Articular cartilage is a robust tissue that facilitates load distribution and wear-free articulation in diarthrodial joints. These biomechanical capabilities are fundamentally tied to tissue hydration, whereby high interstitial fluid pressures and fluid load support facilitate the maintenance of low tissue strains and frictions. Our recent ex vivo studies of cartilage sliding biomechanics using the convergent stationary contact area (cSCA) configuration, first introduced by Dowson and colleagues, unexpectedly demonstrated that sliding alone can promote recovery of interstitial pressure and lubrication lost to static compression through a mechanism termed 'tribological rehydration.' Although exclusively examined in bovine stifle cartilage to date, we hypothesized that tribological rehydration, i.e., the ability to recover/modulate tissue strains and lubrication through sliding, is a universal behavior of articular cartilage. This study aimed to establish if, and to what extent, sliding-induced tribological rehydration is conserved in articular cartilage across a number of preclinical animal species/models and diarthrodial joints. Using a comparative approach, we found that articular cartilage from equine, bovine, ovine, and caprine stifles, and porcine stifle, hip, and tarsal joints all exhibited remarkably consistent sliding speed-dependent compression/strain recovery and lubrication behaviors under matched contact stresses (0.25 MPa). All cartilage specimens tested supported robust, tribological rehydration during high-speed sliding (>30 mm/s), which as a result of competitive recovery of interstitial lubrication, promoted remarkable decreases in kinetic friction during continuous sliding. The conservation of tribological rehydration across mammalian quadruped articular cartilage suggests that sliding-induced recovery of interstitial hydration represents an important tissue adaptation and largely understudied contributor to the biomechanics of cartilage and joints.

Detrimental effects of long sedentary bouts on the biomechanical response of cartilage to sliding.

Purpose/Aim: Epidemiological evidence suggests, contrary to popular mythos, that increased exercise/joint activity does not place articular cartilage at increased risk of disease, but instead promotes joint health.

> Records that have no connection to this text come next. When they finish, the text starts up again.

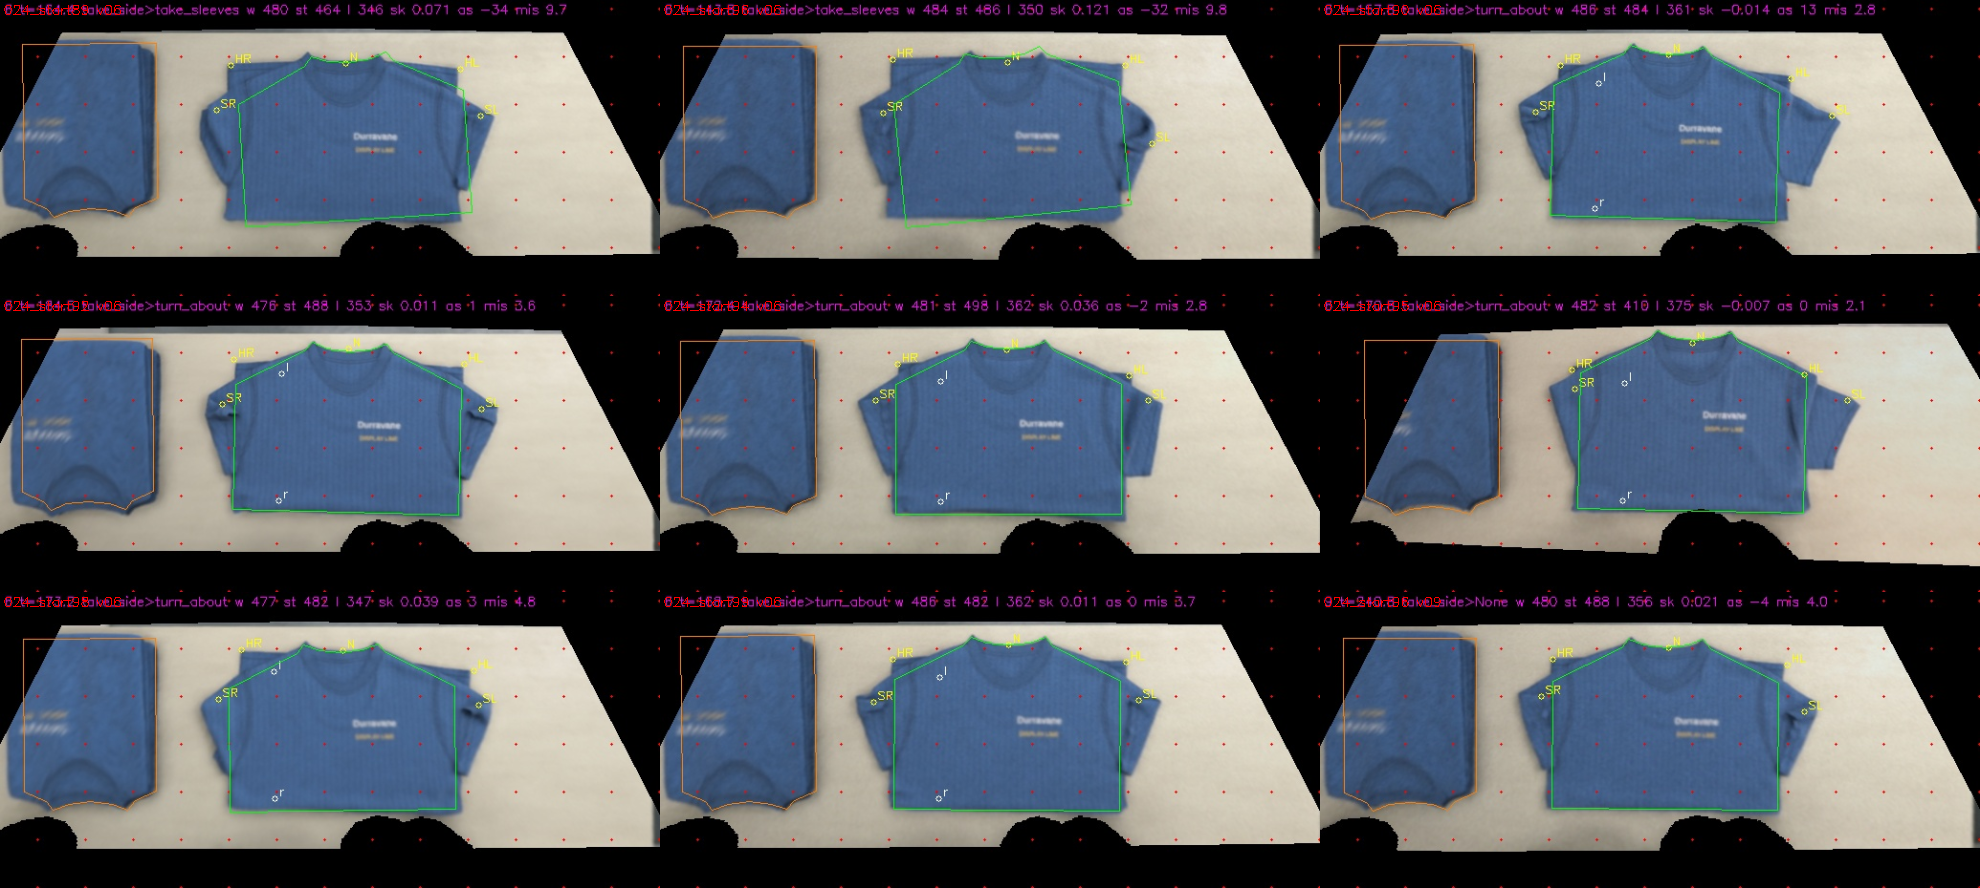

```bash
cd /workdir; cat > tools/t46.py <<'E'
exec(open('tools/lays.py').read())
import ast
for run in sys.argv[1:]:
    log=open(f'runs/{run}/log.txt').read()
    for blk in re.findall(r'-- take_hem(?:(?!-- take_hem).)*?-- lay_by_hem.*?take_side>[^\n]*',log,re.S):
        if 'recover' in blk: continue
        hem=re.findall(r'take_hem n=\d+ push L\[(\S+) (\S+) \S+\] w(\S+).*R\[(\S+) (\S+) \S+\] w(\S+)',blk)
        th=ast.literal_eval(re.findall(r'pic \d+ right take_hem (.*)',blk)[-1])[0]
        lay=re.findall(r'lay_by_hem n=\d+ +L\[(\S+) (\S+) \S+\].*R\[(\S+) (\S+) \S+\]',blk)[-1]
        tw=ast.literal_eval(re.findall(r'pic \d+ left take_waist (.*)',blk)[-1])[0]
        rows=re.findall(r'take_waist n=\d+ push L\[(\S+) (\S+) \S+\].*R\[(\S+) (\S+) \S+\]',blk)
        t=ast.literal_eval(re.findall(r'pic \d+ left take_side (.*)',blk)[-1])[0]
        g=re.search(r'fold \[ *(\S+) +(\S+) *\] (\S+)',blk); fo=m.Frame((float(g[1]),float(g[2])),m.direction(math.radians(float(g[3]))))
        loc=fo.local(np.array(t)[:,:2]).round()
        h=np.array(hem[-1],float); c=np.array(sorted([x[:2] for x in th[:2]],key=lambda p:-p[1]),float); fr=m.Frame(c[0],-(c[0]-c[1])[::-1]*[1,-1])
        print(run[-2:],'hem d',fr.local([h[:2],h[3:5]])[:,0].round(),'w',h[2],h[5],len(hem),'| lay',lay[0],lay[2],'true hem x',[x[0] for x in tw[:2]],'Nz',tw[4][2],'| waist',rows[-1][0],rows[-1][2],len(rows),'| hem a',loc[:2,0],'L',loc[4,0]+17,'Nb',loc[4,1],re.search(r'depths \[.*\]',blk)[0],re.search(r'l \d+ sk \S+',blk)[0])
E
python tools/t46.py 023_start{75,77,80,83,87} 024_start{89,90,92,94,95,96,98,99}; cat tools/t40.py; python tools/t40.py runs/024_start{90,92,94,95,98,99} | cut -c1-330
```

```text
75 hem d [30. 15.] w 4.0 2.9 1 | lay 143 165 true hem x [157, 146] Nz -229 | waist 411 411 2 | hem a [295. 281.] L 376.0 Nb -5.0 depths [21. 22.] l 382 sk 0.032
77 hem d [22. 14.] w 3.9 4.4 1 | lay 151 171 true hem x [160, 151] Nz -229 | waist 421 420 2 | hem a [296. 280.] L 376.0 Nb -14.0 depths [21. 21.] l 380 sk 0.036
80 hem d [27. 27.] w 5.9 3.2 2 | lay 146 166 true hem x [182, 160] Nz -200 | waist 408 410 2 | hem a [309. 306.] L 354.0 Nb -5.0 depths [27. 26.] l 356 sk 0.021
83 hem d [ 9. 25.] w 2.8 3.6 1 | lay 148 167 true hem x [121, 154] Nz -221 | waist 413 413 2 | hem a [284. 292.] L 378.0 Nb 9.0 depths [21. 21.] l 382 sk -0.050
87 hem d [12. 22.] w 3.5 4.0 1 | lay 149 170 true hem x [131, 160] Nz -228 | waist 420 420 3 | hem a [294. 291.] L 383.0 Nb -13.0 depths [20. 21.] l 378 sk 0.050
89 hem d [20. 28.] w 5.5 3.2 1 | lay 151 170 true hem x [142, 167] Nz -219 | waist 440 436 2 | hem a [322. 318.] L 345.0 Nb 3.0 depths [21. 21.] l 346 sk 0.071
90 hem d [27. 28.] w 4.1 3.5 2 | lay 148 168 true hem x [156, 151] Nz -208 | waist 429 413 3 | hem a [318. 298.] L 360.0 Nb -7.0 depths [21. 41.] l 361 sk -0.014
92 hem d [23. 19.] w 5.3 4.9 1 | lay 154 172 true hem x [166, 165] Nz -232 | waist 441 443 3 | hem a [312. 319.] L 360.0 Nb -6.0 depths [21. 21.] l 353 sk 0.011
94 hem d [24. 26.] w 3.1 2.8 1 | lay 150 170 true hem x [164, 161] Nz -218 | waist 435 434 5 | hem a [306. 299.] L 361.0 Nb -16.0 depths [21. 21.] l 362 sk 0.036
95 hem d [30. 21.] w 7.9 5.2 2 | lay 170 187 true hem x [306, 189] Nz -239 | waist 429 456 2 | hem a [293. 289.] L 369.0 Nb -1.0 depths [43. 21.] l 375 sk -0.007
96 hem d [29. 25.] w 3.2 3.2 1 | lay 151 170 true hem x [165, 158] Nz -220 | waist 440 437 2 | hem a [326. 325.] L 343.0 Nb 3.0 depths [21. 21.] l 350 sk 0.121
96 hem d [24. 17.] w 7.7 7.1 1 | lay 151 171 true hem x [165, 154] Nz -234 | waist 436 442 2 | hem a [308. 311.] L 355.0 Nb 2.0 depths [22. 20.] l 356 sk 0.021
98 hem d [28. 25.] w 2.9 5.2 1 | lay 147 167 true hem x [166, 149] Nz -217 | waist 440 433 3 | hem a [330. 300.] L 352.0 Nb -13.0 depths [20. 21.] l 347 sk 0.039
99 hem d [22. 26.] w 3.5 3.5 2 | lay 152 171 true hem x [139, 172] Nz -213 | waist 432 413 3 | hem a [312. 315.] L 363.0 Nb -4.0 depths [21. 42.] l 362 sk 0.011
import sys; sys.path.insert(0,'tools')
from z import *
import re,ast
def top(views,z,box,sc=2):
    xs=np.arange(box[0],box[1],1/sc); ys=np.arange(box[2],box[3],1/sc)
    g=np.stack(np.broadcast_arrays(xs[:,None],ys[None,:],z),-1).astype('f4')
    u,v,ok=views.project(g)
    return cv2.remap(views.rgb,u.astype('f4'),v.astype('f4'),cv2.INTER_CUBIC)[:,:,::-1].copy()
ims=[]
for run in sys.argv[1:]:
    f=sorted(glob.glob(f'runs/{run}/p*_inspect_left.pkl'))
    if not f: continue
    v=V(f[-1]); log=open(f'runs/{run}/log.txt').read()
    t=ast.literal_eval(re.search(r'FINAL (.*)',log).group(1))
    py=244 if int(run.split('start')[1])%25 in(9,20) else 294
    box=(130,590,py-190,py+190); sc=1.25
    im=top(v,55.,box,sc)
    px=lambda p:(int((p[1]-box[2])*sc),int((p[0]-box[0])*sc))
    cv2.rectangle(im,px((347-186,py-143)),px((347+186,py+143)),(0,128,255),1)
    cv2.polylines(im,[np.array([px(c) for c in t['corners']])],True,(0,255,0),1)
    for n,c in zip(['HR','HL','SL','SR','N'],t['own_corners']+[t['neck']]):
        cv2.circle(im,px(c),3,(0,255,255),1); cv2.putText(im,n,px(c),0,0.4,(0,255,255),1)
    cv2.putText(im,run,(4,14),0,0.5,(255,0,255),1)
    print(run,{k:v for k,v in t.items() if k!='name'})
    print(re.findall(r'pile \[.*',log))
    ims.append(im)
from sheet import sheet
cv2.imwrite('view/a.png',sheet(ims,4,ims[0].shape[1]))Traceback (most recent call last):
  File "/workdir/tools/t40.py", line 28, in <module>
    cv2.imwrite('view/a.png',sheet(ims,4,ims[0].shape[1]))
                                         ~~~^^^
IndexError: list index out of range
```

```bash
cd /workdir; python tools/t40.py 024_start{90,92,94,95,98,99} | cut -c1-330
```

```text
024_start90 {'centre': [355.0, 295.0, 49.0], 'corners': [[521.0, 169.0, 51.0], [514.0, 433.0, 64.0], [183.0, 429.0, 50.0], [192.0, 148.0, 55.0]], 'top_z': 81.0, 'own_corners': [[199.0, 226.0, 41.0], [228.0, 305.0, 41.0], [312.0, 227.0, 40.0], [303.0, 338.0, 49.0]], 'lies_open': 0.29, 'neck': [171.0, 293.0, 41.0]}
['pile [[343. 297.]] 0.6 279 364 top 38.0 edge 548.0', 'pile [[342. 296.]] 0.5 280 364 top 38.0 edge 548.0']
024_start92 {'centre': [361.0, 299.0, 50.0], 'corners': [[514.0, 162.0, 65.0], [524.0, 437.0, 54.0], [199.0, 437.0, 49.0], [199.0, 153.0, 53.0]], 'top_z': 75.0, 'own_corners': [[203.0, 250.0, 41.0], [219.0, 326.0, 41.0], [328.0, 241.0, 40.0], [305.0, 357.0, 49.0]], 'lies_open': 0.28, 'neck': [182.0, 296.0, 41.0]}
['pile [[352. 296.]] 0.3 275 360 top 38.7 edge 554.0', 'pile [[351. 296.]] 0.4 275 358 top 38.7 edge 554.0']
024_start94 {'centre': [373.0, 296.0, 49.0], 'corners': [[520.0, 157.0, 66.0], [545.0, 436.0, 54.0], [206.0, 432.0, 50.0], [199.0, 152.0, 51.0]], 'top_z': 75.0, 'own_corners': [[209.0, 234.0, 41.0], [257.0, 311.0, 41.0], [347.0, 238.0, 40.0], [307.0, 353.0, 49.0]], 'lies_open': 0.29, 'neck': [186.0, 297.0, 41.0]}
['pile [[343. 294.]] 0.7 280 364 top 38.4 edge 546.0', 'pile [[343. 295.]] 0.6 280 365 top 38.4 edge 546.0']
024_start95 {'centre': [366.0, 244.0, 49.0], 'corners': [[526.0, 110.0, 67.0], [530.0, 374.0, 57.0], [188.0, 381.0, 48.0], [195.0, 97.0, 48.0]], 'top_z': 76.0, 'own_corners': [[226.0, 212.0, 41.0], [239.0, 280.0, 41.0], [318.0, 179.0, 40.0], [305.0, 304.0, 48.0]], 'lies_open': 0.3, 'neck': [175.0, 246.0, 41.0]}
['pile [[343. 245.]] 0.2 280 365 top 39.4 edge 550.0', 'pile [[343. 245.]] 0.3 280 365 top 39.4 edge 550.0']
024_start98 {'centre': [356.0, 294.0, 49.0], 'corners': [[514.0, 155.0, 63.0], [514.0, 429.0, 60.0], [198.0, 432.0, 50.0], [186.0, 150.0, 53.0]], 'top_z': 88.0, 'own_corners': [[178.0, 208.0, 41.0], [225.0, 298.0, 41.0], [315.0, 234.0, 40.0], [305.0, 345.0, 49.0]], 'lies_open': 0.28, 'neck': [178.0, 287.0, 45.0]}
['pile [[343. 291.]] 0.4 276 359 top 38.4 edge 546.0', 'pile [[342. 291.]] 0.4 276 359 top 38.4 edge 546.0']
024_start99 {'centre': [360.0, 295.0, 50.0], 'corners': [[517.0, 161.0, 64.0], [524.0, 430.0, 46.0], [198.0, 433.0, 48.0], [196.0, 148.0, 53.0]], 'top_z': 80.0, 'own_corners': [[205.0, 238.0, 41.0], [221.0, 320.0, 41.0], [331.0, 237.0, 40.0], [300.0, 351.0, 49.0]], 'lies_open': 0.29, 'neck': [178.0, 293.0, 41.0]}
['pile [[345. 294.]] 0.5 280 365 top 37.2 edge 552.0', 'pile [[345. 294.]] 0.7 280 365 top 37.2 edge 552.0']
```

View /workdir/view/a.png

One explanation for this might be activity-induced cartilage rehydration; where joint articulation drives restoration of tissue hydration, thickness, and dependent tribomechanical outcomes (e.g., load support, stiffness, and lubricity) lost to joint loading. However, there have been no studies investigating how patterning of intermittent articulation influences the hydration and biomechanical functions of cartilage.Materials and Methods: Here we leveraged the convergent stationary contact area (cSCA) testing configuration and its unique ability to drive tribological rehydration, to elucidate how intermittency of activity affects the biomechanical functions of bovine stifle cartilage under well-controlled sliding conditions that have been designed to model a typical "day" of human joint activity.Results: For a fixed volume of "daily" activity (30 min) and sedentary time (60 min), breaking up intermittent activity into longer and less-frequent bouts (corresponding to longer continuous sedentary periods) resulted in the exposure of articular cartilage to markedly greater strains, losses of interstitial pressure, and friction coefficients.Conclusions: These results demonstrated that the regularity of ex vivo activity regimens, specifically the duration of sedentary bouts, had a dominant effect on the biomechanical functions of articular cartilage. In more practical terms, the results suggest that brief but regular movement patterns (e.g., every hour) may be biomechanically preferred to long and infrequent movement patterns (e.g., a long walk after a sedentary day) when controlling for daily activity volume (e.g., 30 min).